Nick Jackson is a 2017 WWCC EV Alumnus and the Laboratory Technician at Long Shadows Vintners in Walla Walla, WA. He has a passion for wine chemistry, and is Washington through and through.

Gene Hoffman (GH): Can you please update me on some basic information, including your date of graduation from the EV program, current employer and position?
Nick Jackson (NJ): I graduated from the EV program at WWCC in June 2017. I am currently employed at Long Shadows Vintners as the Laboratory Technician.

GH: How did you get into wine?
NJ: When I was younger I watched the movie Bottle Shock (RIP Alan Rickman). The whole aspect of grapes to wine and winemaking in general captivated me, and from that point I pursued winemaking as a career. I worked with my counselor and teachers in high school to get into WSU to study winemaking. After about a year at WSU, I moved to Walla Walla and started classes at WWCC in Fall of 2014.

GH: Is there someone in the EV world that you admire, including fellow EV alums?
NJ: Gilles Nicault. I have the amazing opportunity to work with him at Long Shadows. His 30 years of French, American, and other styles of winemaking have really left an impression on me. I believe I learned more at Long Shadows in 5 years than all my previous years combined. Gilles is a really genuine guy with incredible experience in the wine industry that showcases his winemaking practices and the quality of the wine.

GH: What’s special to you about working in the wine industry?
NJ: Honestly, it’s just the fact that we get to experience the exciting and unique process of turning grapes into wine. This transformative process is what brings me joy in winemaking. It starts in the vineyard and every single vintage is completely different. Next to that I love the production side of the wine industry; there is so much to do and it’s never the same thing. As soon as you start bottling season, that lasts for a little while and we transition back into testing, racking, and filtering. We are never doing the same thing for too long before we get tired of it. Even harvest is only a couple months long until we get into malic season.

GH: What is your favorite part of your job?
NJ: I was never big into science in school and even in the wine program. Having hands-on experience in the winery lab has made me fall in love with wine chemistry. All my daily tasks are different forms of wine tests I find extremely enjoyable, and it’s a great place to broaden my education and learn new things. In addition to the lab work, I also get to be in-charge of wine filtration. Having the responsibility of that being my domain is pretty cool. It’s interesting to see how a wine can change during the filtration process, the stability of the wine afterwards, and helping make it age-worthy for 10+ years.

GH: What are some of the challenges you’ve faced in the industry?
NJ: The hardest part for me is keeping track of the differences between vintages. Every vintage has been so widely different with climate change affecting it; I always have to be on my toes for things coming in differently.  

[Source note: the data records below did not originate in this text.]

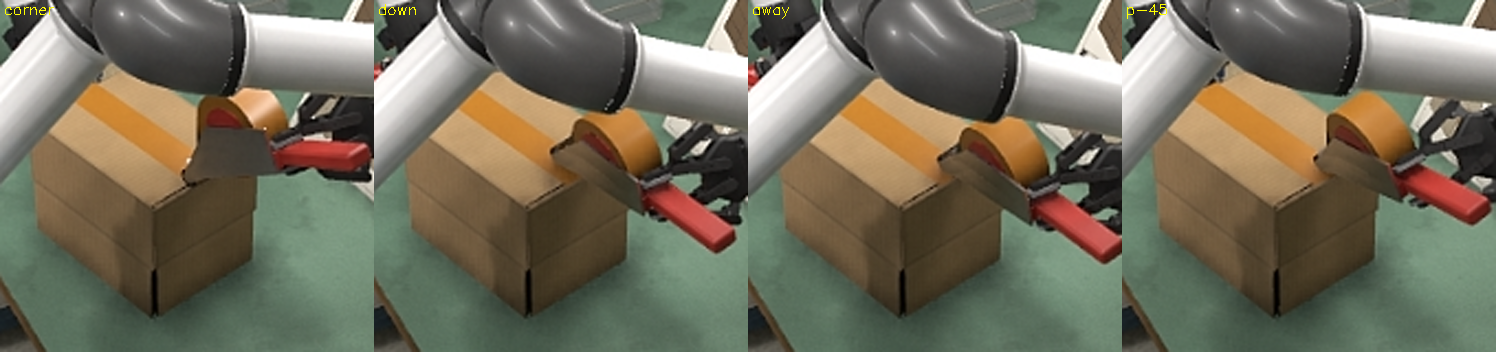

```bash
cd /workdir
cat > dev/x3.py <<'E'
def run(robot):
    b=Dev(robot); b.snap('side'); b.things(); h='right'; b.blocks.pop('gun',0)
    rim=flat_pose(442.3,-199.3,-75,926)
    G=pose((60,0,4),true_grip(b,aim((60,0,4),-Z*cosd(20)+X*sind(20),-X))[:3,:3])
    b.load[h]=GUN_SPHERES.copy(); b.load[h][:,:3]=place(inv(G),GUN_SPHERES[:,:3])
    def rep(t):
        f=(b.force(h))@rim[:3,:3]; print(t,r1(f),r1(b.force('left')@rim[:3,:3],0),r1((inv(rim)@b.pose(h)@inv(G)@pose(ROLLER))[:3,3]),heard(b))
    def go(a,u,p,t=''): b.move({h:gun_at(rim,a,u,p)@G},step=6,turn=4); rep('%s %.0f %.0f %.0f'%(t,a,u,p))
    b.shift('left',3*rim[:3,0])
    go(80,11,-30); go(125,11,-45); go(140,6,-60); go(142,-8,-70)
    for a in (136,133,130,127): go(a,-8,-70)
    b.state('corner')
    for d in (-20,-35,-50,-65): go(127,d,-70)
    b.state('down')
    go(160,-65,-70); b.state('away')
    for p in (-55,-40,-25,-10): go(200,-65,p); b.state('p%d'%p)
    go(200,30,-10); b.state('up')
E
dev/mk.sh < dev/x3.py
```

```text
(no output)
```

GH: What do you think differentiates and excites you about Washington wine?
NJ: What excites me the most is that we can literally make all styles of winemaking here. Washington has such a broad spectrum of environments for grapes to thrive in. We have dry farming on the Blue Mountains. We have Red Mountain, hotter than anywhere else. We have unique Wahluke slope; hot but with the river effect. Winemaking in this state as a whole takes inspiration from so many different regions. That’s exactly what Long Shadows does; we showcase that Washington is on par with everyone else in the world, and that we can do it all. 

GH: How do you foresee climate change or social issues affecting the local industry in the next few years?
NJ: Short term it’s hard to see what climate change will do to us, maybe contribute to that wide vintage variation that I mentioned earlier. Long term its apparent we are getting hotter, higher alcohol. Spring is getting pushed back more and more, which delays budbreak and harvesting and can push us into frost. Barrel prices each year keep going up, but as an industry we don’t often raise the price of our products. That’s going to cause some friction in wine production. The industry might be looking at more tank ferments with staves as opposed to barrels or focusing on specific cooperages, just the ones we like the most. The danger of smoke, the danger of frost, these are big factors right now.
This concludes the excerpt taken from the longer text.